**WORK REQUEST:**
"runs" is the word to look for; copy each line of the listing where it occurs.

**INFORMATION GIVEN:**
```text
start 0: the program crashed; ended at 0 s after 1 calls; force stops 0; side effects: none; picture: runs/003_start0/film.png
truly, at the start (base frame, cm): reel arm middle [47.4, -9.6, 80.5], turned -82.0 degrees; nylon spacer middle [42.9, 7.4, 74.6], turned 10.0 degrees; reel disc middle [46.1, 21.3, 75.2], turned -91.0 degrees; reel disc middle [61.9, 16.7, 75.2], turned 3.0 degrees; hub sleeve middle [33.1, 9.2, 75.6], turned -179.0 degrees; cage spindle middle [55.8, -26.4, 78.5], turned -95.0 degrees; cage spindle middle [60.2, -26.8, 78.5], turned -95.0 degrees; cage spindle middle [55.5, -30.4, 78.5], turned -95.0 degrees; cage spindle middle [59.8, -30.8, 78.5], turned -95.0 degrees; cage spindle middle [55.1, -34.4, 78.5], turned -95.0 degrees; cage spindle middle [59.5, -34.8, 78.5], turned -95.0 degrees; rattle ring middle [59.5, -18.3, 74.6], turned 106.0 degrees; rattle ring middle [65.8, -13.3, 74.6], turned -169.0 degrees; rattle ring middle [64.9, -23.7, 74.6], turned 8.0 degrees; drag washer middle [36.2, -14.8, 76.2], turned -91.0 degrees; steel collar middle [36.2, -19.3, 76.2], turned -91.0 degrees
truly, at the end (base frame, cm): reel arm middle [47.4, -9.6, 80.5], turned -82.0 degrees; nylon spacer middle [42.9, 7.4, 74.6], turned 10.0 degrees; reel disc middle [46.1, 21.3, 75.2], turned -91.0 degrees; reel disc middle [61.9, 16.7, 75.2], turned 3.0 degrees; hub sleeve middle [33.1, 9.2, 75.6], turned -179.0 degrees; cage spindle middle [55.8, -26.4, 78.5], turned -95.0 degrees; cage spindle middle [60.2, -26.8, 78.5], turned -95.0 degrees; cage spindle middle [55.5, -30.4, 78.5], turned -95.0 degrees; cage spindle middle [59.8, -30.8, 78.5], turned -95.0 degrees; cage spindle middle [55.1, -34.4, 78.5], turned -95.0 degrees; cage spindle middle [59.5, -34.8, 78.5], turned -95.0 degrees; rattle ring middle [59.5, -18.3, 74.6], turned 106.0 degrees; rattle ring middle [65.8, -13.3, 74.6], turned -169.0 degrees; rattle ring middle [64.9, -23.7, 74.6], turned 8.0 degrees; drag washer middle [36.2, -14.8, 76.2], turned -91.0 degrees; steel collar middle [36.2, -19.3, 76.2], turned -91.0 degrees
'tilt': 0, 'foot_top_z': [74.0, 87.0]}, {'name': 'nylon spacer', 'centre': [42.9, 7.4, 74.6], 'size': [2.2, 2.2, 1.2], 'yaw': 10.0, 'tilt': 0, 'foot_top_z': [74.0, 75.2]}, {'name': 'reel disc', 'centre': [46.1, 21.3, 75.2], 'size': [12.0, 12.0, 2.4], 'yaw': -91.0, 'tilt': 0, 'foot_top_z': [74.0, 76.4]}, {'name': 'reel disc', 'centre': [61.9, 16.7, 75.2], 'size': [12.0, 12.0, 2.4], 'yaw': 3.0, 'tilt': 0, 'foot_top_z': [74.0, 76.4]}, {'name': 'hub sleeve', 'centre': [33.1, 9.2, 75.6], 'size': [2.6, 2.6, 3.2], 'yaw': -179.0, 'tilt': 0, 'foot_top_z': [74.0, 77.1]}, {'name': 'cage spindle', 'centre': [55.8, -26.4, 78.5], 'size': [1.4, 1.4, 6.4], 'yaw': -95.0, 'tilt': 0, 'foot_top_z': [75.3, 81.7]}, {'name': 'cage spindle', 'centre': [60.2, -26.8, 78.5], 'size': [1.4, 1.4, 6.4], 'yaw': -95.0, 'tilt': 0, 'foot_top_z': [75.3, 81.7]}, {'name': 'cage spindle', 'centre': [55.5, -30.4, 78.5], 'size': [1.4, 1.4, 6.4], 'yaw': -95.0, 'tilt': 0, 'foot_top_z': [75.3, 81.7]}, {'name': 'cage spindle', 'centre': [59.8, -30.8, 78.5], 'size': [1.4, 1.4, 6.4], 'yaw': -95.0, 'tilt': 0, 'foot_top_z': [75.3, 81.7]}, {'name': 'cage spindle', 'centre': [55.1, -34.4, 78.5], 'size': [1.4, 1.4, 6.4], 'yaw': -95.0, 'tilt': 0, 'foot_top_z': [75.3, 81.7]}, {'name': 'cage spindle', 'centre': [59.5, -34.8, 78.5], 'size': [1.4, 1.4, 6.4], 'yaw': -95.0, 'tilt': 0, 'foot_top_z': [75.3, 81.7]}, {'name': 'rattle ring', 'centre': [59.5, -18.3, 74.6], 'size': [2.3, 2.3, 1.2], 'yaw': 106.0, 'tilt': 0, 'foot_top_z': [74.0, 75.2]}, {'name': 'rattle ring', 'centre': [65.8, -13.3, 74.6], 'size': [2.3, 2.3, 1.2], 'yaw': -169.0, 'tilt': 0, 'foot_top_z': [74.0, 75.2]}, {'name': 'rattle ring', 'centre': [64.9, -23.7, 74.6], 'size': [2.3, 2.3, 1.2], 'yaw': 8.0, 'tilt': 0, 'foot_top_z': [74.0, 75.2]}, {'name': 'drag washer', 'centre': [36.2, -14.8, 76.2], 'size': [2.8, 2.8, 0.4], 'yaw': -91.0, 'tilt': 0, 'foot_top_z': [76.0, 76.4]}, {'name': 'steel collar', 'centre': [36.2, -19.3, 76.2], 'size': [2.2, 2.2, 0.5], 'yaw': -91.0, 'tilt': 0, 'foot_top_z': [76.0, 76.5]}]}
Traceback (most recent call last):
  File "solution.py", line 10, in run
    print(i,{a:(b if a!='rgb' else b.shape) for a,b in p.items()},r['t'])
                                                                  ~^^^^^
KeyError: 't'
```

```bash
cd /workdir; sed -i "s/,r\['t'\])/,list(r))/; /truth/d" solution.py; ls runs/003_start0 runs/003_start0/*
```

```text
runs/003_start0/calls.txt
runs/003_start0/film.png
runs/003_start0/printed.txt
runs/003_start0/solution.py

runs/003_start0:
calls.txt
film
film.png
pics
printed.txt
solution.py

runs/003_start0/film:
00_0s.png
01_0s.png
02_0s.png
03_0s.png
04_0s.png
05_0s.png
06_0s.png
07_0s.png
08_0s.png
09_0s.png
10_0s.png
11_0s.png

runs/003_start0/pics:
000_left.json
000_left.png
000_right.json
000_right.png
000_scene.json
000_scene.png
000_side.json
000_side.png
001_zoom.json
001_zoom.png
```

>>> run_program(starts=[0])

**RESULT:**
start 0: the program crashed; ended at 0 s after 1 calls; force stops 0; side effects: none; picture: runs/003_start0/film.png
cd /workdir; sed -i "s/,r\['t'\])/,list(r))/; /truth/d" solution.py; ls runs/003_start0 runs/003_start0/*
runs/003_start0/calls.txt
runs/003_start0/film.png
runs/003_start0/printed.txt
runs/003_start0/solution.py
runs/003_start0:
runs/003_start0/film:
runs/003_start0/pics:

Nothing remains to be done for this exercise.